Reps. Eric Burlison (R., Mo.), Kevin Hern (R., Okla.), and Michael Cloud (R., Texas) didn’t plan to be in Congress, but each had a set of circumstances that led to them successfully running for office. All three had lengthy and distinguished careers in the private sector in their respective states, and they leaned on that background in discussing what Burlison called the “monumental crisis” of Obamacare.

All three lawmakers are members of the RSC, which has established itself as a leading voice as Republicans deliberate what a second reconciliation would look like. Tackling health care is at the forefront of those discussions, alongside issues like homeownership, as the Reporter has previously covered

Hern said that the Democrats’ problems with health care dates back to the Clinton administration, when then-First Lady Hillary Clinton tried to pass “HillaryCare,” and it was a “miserable failure.”

“Obama learned from that, and he set us on a pathway with some really smart policy riders knowing that this would collapse the system,” Hern said. “He told everybody that your health care costs would go down, your access would be better, that you’d get more doctors, that you’d keep your doctor. All of that turned out to be very false, as we’re seeing today, 15 years later…We’ve had fewer people get into the medical field. We have less access in rural America, and our premiums have skyrocketed 100 percent and are continuing to grow. And now we really have a health care crisis…there were some 25 to 30 million uninsured Americans, for everybody’s reference back then. Today, there’s still 25 to 30 million uninsured Americans.”

Hern was a witness to Obamacare’s failures as a McDonald’s franchisee, and when President Joe Biden took office he saw the Democrats “destroy” health care in America. 

“The Biden administration added on with the COVID-era premium tax credits,” Hern said. “We’ve got to quit throwing money at it. And we’ve got to structurally change it. We’ve got to structurally make it more affordable for all Americans, not just a few million.”

Cloud described America’s health care system as a “classic case of if the government steps in, it actually creates a problem instead of fixing it, and then says the solution is more government.

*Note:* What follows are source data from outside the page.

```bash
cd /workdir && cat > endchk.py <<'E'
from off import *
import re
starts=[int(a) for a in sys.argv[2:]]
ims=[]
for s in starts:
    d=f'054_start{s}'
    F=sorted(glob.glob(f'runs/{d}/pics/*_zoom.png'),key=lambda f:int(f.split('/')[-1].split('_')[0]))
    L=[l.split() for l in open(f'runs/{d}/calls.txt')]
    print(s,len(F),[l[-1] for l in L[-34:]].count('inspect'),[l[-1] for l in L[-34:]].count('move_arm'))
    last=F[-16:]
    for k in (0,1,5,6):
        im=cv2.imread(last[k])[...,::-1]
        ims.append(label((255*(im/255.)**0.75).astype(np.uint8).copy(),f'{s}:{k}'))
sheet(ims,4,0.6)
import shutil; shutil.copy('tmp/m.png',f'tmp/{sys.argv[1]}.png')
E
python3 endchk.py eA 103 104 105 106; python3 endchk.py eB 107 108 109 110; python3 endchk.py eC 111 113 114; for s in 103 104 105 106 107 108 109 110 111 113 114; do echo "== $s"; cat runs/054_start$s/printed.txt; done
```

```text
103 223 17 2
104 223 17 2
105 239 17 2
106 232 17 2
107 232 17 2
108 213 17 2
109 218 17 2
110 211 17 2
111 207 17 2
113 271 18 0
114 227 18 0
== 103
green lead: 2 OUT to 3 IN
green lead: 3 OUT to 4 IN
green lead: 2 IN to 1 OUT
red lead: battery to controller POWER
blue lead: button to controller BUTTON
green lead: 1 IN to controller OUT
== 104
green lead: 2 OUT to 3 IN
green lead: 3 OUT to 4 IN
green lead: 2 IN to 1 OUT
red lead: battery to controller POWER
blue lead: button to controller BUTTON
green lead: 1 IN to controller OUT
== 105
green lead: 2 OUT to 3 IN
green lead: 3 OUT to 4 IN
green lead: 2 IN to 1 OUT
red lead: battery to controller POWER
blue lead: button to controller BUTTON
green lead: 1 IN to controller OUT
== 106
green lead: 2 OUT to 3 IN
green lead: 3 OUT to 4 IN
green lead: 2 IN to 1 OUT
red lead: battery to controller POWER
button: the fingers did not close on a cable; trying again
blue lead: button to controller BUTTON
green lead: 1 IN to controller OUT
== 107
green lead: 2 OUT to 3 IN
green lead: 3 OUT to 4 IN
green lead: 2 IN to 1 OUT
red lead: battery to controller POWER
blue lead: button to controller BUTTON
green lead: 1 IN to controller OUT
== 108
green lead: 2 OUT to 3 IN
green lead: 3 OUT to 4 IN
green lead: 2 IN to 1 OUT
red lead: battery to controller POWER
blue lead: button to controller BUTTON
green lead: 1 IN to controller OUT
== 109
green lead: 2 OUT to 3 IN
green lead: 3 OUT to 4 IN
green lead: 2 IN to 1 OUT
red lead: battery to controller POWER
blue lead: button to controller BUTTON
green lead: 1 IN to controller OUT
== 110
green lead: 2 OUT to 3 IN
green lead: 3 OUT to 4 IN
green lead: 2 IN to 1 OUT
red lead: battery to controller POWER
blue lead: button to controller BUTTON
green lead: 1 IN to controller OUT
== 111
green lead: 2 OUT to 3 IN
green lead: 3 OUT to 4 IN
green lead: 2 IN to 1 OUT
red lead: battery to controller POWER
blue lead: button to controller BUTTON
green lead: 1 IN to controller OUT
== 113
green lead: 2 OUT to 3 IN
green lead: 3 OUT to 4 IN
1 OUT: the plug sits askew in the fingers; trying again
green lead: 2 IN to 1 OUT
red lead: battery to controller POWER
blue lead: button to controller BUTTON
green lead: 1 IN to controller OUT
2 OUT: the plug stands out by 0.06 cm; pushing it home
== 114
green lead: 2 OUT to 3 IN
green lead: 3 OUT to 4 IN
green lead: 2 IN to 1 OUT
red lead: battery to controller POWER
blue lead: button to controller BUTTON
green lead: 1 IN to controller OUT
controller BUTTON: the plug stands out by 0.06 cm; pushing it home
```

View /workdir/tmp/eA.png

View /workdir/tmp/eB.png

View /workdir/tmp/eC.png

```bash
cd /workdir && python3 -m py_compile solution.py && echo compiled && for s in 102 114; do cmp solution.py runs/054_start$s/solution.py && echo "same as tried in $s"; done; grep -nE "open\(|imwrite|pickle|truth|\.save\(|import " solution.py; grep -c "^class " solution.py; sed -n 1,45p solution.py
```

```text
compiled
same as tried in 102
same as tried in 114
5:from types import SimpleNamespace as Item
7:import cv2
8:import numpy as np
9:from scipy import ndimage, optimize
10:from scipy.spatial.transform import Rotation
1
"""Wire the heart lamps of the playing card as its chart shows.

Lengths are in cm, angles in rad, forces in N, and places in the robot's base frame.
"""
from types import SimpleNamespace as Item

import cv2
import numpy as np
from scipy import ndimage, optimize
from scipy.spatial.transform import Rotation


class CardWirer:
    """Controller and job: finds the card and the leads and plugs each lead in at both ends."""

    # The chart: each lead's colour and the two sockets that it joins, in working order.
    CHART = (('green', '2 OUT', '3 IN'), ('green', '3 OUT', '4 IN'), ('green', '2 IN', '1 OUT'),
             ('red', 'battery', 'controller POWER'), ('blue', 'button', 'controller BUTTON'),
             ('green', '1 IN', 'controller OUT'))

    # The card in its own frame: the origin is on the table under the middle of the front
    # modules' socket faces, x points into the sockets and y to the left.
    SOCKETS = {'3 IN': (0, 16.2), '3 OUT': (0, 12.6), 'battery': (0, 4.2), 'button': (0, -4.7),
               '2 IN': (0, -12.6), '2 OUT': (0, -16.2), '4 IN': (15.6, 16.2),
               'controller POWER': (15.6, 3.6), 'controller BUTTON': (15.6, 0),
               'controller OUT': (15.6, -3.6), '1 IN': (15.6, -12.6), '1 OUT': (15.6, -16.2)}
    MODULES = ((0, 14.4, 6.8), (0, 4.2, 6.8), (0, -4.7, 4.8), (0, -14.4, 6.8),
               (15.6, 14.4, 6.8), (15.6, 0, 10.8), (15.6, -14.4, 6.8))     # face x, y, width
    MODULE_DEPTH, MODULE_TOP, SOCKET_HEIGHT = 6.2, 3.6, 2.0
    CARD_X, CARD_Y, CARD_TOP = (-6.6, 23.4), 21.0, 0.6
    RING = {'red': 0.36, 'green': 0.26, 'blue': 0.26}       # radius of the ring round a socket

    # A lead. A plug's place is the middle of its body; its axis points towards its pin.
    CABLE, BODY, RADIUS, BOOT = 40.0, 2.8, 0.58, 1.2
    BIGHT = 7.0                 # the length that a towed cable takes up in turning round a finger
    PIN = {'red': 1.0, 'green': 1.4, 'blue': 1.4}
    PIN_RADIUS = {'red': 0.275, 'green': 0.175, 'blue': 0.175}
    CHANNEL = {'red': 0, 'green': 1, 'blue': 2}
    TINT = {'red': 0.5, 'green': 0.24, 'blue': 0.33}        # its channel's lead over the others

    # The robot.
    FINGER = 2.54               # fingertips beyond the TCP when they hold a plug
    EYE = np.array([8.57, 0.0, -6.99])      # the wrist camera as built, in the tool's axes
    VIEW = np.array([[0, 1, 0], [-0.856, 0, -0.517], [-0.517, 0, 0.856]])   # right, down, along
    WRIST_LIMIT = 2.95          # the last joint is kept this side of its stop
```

And this is a case where the bill was written by insurance companies. So guess who it benefited? Insurance companies…It’s really been about health insurance. Obamacare didn’t bring care to people. It didn’t open up access to care. It got more people on insurance rolls. Well, insurance isn’t care. The American people want access to care. They want to be able to have access to know what they’re going to pay for it, and to know where the price is going to be, to not have to wrestle with this insurance giant that you’re having to deal with when you’re trying to get access to care. It’s a very complicated system that puts quite a burden on the American people just trying to get access to care. And it certainly hasn’t made anything affordable. It’s made everything a lot more expensive.”

Cloud also criticized the vertical integration that he claims that insurance companies promised under the failed premise that it would lower costs. “There’s this idea and this concept that was pushed really by the insurance companies. They said ‘if we manage this and we kind of have our finger in the hole every step of the chain, we’ll be able to lower cost because we’re overseeing everything.’ Well, that’s not been the case at all. Their profits have gone sky high. Prices for care have gone sky high, and the American people are left holding the bag and then having to wrestle through the process that’s defined and controlled by the insurance companies.”

The lawmakers laid out a series of problems with Obamacare, and Burlison said that he “honestly welcome[s] this fight,” because it could give the GOP conference “an opportunity to actually fix Obamacare.” Burlison said that Rep. Jodey Arrington (R., Texas) calls health care the GOP’s “away game,” and he is tired of staying on the sidelines for it.

“I just think we’re more comfortable talking about taxes,” Hern said. When it comes to health care, he added, “we’re such free market advocates that we want people to have their own money and compete in the free market to be able to buy their own health insurance….Why do we think the American people are so stupid that they can’t even buy their own health insurance? We need to get money back into their pockets through HSAs. “

For Burlison, the distinction between health insurance and health care is key. “I’ve never talked to anybody who wants insurance,” he said. “They want health care. They want the end product. Nobody likes giving their money to insurance. They want the outcome. And yet we’ve made it so convoluted.”

“We’ve allowed the messaging to become insurance is care and it’s not you can have care without insurance,” Cloud said. “Now, insurance has a role and it has a proper place. But if we’re going to say we’re having a health care discussion, it should be about how to provide access to care to the American people.”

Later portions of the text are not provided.